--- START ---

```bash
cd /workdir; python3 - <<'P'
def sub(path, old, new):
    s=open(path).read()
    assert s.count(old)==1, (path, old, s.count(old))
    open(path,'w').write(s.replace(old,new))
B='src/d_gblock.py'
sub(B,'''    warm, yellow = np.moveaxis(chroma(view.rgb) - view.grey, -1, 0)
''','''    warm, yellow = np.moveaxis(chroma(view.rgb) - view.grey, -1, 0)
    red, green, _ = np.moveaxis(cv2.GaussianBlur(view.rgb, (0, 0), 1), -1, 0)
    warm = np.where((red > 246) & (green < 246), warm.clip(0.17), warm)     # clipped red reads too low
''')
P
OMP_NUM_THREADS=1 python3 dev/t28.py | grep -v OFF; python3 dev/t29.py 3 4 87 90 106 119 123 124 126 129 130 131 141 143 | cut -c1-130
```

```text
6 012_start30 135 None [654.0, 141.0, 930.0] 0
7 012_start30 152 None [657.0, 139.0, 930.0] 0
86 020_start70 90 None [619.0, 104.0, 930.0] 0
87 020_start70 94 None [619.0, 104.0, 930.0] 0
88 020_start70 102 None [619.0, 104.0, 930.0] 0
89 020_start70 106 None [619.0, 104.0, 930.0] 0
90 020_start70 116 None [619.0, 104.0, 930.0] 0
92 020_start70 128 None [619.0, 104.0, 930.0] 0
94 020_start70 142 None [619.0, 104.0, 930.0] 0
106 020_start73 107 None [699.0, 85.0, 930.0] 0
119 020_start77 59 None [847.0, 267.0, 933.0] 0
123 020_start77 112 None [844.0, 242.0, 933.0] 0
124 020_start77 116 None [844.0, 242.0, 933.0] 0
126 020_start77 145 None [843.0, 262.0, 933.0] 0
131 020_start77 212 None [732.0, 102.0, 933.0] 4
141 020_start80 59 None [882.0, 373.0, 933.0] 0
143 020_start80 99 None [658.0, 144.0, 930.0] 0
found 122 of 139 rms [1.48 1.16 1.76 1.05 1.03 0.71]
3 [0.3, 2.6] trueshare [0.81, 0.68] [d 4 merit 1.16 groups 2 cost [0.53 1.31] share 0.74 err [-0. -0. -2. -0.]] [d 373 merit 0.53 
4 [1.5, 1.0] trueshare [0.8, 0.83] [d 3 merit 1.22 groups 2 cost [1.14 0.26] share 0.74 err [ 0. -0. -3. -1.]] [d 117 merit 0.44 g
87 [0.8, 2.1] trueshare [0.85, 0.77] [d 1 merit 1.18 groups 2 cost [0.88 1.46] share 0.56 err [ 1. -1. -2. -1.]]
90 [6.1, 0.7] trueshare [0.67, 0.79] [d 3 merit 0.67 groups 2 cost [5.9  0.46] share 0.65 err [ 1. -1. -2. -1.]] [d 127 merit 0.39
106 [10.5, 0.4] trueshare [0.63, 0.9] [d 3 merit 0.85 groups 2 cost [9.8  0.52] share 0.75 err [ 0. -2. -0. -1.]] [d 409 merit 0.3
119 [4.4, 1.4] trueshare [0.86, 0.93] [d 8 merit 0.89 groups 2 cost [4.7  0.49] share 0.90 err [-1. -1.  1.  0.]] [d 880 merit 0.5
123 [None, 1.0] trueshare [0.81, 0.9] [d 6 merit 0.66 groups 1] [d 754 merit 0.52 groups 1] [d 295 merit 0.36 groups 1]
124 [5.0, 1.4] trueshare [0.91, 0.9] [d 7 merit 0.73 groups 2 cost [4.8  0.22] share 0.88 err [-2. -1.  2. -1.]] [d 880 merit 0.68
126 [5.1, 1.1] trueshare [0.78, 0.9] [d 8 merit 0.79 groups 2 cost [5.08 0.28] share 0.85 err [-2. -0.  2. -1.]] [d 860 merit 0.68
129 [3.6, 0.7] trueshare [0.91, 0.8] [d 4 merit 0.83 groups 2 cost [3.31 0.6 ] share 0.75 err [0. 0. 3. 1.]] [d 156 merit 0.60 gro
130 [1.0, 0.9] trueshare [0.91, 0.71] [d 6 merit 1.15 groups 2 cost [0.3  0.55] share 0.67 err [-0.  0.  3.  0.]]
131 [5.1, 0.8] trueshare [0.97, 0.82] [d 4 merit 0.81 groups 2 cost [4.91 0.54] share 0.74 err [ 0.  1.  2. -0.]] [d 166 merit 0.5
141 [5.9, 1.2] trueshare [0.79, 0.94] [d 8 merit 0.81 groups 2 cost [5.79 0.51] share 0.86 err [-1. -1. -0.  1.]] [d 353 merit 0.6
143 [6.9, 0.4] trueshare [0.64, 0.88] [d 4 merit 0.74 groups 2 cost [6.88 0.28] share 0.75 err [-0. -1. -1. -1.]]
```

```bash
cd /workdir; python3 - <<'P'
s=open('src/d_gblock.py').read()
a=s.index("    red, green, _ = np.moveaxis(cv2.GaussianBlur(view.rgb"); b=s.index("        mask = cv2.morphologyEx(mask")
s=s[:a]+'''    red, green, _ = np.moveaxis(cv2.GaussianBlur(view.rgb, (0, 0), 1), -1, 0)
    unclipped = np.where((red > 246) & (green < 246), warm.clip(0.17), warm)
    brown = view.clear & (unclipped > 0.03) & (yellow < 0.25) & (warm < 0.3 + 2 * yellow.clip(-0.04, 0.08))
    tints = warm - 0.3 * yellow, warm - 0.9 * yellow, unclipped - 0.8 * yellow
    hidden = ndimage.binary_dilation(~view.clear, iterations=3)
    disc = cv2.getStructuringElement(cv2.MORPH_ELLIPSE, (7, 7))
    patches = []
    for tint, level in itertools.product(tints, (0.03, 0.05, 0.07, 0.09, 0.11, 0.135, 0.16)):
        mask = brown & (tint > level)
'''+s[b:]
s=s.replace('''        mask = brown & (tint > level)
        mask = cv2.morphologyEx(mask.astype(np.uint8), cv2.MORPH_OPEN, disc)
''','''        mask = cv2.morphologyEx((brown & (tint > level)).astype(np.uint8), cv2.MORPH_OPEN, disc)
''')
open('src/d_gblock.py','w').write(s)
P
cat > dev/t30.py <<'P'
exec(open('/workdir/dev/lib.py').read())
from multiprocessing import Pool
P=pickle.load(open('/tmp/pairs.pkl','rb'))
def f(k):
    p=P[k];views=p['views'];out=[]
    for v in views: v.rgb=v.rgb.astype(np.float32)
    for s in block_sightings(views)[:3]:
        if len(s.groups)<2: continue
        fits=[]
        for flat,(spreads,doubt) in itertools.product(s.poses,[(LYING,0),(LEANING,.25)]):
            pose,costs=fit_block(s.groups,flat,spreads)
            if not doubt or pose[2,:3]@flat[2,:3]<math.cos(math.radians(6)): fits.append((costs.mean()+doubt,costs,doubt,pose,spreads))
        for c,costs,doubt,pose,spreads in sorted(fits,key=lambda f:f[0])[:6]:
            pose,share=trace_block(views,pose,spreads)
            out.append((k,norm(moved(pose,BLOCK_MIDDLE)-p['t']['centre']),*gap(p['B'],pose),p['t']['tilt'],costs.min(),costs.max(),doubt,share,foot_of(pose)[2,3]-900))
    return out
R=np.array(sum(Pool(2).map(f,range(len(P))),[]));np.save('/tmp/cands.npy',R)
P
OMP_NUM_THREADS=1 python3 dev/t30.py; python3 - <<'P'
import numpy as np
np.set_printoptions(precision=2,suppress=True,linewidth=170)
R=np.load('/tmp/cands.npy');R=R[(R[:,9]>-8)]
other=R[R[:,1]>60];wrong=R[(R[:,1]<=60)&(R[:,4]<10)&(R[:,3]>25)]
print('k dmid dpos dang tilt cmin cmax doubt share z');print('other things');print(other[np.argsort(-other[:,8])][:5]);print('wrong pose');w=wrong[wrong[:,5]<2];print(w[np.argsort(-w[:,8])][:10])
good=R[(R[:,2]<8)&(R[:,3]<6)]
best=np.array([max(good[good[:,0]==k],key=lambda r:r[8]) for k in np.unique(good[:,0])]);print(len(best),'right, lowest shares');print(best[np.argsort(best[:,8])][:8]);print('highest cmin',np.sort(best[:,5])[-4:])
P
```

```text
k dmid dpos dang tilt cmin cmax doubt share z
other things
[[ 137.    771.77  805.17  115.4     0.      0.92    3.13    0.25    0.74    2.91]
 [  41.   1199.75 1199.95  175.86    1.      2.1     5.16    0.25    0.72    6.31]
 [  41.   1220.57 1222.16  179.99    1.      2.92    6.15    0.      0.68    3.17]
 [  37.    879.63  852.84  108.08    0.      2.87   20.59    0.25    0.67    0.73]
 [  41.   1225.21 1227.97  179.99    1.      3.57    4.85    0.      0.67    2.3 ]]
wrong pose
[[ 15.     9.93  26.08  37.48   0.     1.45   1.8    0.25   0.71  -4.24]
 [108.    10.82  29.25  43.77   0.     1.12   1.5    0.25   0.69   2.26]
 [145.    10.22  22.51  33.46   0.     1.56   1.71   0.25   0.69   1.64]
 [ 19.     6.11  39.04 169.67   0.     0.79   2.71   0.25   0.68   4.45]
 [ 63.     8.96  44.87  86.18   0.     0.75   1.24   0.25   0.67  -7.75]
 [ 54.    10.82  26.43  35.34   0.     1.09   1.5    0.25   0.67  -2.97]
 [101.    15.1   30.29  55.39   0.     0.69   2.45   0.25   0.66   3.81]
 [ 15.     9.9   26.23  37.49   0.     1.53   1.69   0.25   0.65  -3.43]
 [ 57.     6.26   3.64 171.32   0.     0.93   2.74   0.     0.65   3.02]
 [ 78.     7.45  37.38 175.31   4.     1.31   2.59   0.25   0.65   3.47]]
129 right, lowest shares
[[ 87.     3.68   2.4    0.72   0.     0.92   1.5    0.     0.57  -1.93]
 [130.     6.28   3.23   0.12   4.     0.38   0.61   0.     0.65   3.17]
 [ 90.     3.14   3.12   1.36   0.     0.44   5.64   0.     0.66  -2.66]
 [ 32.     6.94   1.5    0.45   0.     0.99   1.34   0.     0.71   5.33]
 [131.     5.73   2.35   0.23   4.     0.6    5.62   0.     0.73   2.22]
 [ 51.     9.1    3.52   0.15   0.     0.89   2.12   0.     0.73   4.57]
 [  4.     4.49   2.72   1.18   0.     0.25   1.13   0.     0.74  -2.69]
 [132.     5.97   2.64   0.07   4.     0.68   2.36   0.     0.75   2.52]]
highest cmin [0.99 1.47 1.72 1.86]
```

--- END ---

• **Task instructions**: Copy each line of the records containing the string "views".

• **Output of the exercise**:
    p=P[k];views=p['views'];out=[]
    for v in views: v.rgb=v.rgb.astype(np.float32)
    for s in block_sightings(views)[:3]:
            pose,share=trace_block(views,pose,spreads)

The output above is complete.